Understanding vector equations is essential when working with lines in the context of geometry and physics. A vector equation of a line determines every point on that line through a parameter, often denoted as \( t \). This can be thought of as a sophisticated way of representing a line instead of simple slope-intercept form.
Imagine you define a line by a given point on the line and a direction vector. In the problem, the line is described with the equation \( \vec{\ell}(t) = \langle 2, 0 \rangle + t \langle 1, 1 \rangle \).
Here:

• \( \langle 2, 0 \rangle \) is a specific point on the line, often referred to as the position vector.
• \( \langle 1, 1 \rangle \) is the direction vector, representing the line's orientation.
• \( t \) is a scalar, that is freely varying, allowing the equation to cover all points on the line when adjusted.

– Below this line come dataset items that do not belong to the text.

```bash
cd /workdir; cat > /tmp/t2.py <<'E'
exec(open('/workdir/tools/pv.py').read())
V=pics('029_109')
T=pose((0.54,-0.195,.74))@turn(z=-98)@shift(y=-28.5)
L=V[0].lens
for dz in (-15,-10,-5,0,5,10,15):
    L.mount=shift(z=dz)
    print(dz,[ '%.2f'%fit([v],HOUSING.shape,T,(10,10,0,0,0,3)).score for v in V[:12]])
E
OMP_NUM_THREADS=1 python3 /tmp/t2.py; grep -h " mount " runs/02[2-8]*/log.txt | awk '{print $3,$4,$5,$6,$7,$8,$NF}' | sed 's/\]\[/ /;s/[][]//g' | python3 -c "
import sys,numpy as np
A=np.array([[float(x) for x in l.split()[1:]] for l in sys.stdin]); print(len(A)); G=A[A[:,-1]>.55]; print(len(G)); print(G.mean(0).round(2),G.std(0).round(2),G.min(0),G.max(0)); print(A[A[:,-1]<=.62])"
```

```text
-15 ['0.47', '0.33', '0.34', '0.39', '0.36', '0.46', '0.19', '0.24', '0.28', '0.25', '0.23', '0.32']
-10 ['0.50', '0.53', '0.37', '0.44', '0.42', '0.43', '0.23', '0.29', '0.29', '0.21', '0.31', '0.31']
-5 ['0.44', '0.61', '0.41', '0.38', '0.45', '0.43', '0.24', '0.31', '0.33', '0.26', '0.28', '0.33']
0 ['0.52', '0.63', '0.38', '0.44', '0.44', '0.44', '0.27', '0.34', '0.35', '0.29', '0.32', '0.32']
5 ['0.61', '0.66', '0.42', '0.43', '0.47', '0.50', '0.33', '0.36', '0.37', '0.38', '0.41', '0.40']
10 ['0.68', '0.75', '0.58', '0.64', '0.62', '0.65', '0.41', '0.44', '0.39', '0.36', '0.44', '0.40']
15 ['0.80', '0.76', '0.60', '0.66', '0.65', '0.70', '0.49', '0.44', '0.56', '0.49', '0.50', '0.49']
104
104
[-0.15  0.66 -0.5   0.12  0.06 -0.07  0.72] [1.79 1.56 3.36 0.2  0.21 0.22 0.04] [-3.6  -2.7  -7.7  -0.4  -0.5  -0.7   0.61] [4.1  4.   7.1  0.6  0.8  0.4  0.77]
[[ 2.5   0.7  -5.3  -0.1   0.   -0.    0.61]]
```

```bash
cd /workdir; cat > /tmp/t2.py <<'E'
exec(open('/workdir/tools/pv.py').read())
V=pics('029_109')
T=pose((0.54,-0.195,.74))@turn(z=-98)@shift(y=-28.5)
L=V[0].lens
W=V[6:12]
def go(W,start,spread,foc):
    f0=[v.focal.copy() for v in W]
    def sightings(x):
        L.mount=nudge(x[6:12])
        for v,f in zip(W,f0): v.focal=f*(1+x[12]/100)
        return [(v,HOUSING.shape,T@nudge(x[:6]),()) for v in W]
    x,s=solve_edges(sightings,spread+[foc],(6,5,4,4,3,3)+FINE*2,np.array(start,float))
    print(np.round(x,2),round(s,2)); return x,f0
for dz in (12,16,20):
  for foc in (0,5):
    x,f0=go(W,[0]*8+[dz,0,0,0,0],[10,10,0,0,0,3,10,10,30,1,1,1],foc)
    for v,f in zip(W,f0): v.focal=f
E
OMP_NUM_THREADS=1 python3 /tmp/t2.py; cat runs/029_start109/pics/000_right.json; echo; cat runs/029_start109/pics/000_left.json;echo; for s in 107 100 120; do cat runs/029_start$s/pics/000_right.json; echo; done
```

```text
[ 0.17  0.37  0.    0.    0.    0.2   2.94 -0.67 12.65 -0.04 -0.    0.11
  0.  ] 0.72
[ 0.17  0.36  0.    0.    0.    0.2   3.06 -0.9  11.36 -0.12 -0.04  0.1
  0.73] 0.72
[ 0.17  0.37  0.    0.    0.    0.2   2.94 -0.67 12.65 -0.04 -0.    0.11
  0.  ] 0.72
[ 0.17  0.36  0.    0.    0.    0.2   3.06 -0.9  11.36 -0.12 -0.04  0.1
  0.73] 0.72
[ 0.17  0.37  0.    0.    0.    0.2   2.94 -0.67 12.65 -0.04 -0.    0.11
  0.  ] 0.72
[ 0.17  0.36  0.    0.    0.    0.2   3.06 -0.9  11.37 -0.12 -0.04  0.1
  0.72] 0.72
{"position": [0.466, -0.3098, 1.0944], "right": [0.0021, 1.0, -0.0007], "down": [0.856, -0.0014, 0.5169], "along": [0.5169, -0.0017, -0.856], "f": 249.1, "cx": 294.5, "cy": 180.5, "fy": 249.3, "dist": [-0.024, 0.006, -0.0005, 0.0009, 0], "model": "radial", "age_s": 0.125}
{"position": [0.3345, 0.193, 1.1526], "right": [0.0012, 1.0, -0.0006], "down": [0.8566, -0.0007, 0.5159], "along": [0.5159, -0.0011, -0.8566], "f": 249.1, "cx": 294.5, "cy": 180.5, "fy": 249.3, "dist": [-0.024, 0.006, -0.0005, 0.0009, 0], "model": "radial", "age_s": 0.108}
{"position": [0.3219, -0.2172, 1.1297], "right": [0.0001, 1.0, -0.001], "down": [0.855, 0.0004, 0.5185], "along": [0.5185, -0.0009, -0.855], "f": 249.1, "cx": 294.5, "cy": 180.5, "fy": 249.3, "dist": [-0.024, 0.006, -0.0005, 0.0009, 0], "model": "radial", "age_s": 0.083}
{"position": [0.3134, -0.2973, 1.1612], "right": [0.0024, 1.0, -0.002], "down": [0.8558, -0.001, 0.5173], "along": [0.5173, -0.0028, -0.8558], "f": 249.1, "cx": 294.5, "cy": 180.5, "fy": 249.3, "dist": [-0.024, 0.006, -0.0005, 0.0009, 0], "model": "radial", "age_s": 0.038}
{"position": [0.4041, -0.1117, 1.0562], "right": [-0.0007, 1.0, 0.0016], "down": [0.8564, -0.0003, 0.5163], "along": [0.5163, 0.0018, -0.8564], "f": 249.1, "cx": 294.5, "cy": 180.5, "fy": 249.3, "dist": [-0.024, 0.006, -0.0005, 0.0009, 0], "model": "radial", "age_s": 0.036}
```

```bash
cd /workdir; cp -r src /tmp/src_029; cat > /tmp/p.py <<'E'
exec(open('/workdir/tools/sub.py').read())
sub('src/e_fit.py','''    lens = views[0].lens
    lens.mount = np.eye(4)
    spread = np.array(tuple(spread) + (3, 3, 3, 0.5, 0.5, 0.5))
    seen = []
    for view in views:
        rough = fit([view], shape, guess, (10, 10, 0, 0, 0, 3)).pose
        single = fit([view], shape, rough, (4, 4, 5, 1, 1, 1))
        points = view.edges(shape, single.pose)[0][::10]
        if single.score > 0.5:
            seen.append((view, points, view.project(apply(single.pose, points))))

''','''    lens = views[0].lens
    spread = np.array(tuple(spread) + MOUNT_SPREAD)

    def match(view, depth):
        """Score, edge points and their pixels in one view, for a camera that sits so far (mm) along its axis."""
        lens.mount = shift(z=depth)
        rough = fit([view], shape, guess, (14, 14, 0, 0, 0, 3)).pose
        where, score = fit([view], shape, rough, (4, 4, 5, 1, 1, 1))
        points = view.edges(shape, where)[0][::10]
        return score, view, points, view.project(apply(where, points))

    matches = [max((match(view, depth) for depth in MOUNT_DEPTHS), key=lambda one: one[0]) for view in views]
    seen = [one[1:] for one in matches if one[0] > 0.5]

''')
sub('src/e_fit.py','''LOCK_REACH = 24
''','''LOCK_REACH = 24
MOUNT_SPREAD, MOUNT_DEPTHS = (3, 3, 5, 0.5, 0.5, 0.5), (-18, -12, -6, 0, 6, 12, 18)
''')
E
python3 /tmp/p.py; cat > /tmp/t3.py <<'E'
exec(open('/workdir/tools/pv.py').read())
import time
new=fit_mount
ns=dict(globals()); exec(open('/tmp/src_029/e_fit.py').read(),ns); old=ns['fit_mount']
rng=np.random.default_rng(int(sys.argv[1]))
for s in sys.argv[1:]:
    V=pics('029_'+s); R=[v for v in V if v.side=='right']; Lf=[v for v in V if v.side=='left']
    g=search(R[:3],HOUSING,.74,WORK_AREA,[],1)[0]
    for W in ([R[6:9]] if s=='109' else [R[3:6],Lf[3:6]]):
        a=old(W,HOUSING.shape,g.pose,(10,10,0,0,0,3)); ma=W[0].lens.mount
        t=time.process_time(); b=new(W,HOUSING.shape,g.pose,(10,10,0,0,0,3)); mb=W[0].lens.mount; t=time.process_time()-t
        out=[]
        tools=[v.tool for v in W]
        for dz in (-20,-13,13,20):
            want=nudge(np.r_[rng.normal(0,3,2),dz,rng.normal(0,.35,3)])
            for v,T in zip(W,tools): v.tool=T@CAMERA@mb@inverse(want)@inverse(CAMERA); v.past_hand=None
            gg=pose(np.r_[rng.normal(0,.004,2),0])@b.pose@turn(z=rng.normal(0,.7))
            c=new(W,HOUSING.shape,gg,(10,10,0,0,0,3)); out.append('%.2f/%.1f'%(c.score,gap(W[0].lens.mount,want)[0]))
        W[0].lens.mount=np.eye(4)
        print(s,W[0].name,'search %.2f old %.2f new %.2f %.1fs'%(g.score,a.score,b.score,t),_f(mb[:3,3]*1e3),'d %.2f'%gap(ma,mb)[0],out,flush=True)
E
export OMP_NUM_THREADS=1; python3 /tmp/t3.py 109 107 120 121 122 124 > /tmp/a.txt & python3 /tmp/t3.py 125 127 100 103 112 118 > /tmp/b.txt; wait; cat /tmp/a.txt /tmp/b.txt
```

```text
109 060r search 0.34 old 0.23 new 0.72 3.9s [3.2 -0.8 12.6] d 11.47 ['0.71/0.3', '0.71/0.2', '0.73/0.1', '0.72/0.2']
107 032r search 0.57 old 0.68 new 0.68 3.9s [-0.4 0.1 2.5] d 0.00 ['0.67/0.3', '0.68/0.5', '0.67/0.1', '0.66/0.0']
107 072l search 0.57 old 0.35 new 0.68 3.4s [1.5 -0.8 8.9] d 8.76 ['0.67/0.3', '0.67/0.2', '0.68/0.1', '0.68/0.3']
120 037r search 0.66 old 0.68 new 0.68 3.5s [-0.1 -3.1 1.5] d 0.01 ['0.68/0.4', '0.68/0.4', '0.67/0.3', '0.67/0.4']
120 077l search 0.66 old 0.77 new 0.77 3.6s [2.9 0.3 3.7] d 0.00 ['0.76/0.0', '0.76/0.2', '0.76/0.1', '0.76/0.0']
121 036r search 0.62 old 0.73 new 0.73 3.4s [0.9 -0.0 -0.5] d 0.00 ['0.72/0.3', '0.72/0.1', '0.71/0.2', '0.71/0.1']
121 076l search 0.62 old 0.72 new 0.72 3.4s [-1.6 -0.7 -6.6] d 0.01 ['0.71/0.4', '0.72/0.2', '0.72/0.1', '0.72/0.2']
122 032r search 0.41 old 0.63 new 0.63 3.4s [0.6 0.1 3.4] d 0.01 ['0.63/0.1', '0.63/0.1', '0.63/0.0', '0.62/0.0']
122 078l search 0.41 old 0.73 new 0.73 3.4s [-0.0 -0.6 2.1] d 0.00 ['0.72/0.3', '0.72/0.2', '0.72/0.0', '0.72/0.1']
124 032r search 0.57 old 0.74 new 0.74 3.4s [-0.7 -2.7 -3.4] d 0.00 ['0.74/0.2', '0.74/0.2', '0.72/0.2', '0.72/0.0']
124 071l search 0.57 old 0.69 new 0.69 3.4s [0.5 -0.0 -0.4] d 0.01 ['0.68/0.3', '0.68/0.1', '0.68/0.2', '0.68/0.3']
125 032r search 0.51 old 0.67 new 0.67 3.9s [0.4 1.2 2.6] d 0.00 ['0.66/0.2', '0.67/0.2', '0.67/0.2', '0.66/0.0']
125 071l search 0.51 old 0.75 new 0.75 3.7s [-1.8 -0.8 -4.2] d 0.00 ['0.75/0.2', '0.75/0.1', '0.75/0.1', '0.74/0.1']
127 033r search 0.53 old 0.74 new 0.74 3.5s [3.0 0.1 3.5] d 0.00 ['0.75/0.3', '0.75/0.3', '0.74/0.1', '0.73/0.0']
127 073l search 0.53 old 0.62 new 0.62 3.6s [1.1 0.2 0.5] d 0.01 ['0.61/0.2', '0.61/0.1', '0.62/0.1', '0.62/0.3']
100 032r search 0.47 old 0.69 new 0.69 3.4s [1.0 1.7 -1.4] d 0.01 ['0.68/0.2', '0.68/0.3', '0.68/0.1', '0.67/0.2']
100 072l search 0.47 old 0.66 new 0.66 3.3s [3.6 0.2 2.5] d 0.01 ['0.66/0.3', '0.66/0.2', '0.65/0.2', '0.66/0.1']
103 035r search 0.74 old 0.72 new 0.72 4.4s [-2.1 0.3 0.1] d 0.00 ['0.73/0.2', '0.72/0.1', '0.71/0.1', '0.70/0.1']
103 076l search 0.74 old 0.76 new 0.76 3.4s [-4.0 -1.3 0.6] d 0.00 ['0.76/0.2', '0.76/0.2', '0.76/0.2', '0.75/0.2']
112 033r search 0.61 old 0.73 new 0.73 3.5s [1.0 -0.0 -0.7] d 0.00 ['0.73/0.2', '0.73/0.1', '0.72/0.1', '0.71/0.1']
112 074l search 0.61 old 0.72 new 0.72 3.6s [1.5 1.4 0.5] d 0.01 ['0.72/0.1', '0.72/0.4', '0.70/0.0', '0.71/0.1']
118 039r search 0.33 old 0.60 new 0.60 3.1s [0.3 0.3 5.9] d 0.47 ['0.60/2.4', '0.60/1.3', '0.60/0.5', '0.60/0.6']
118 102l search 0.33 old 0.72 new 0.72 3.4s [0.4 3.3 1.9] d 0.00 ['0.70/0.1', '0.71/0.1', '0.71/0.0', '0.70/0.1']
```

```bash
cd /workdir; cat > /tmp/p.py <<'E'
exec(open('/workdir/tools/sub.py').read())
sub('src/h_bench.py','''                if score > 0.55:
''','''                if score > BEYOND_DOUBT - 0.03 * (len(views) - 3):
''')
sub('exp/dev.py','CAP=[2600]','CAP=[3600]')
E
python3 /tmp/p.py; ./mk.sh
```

Using vector equations allows for a more dynamic representation, which can handle multi-dimensional problems with ease.

When you need to find the distance from a point to a line, the distance formula becomes your primary tool. The distance from a point \( Q \) to a line can be thought of as the shortest path connecting \( Q \) straight to the line—this is always a line segment at right angles (perpendicular) to the line.
To calculate this distance using vectors, first recognize:

• You construct a vector from the point \( Q \) to any point \( P \) on the line.
• The formula involves using a cross product to find a vector orthogonal to the line of interest.

Mathematically, the distance \( d \) can be expressed as:\[d = \frac{|\overrightarrow{QP} \times \mathbf{d}|}{|\mathbf{d}|}\]Where \( \overrightarrow{QP} \) is the vector from \( Q \) to \( P \) and \( \mathbf{d} \) is the direction vector of the line. For our problem, substituting into the formula gave the correct perpendicular distance.
Proper use of the distance formula reveals the elegant symmetry in geometry and is a vital skill for solving vector problems.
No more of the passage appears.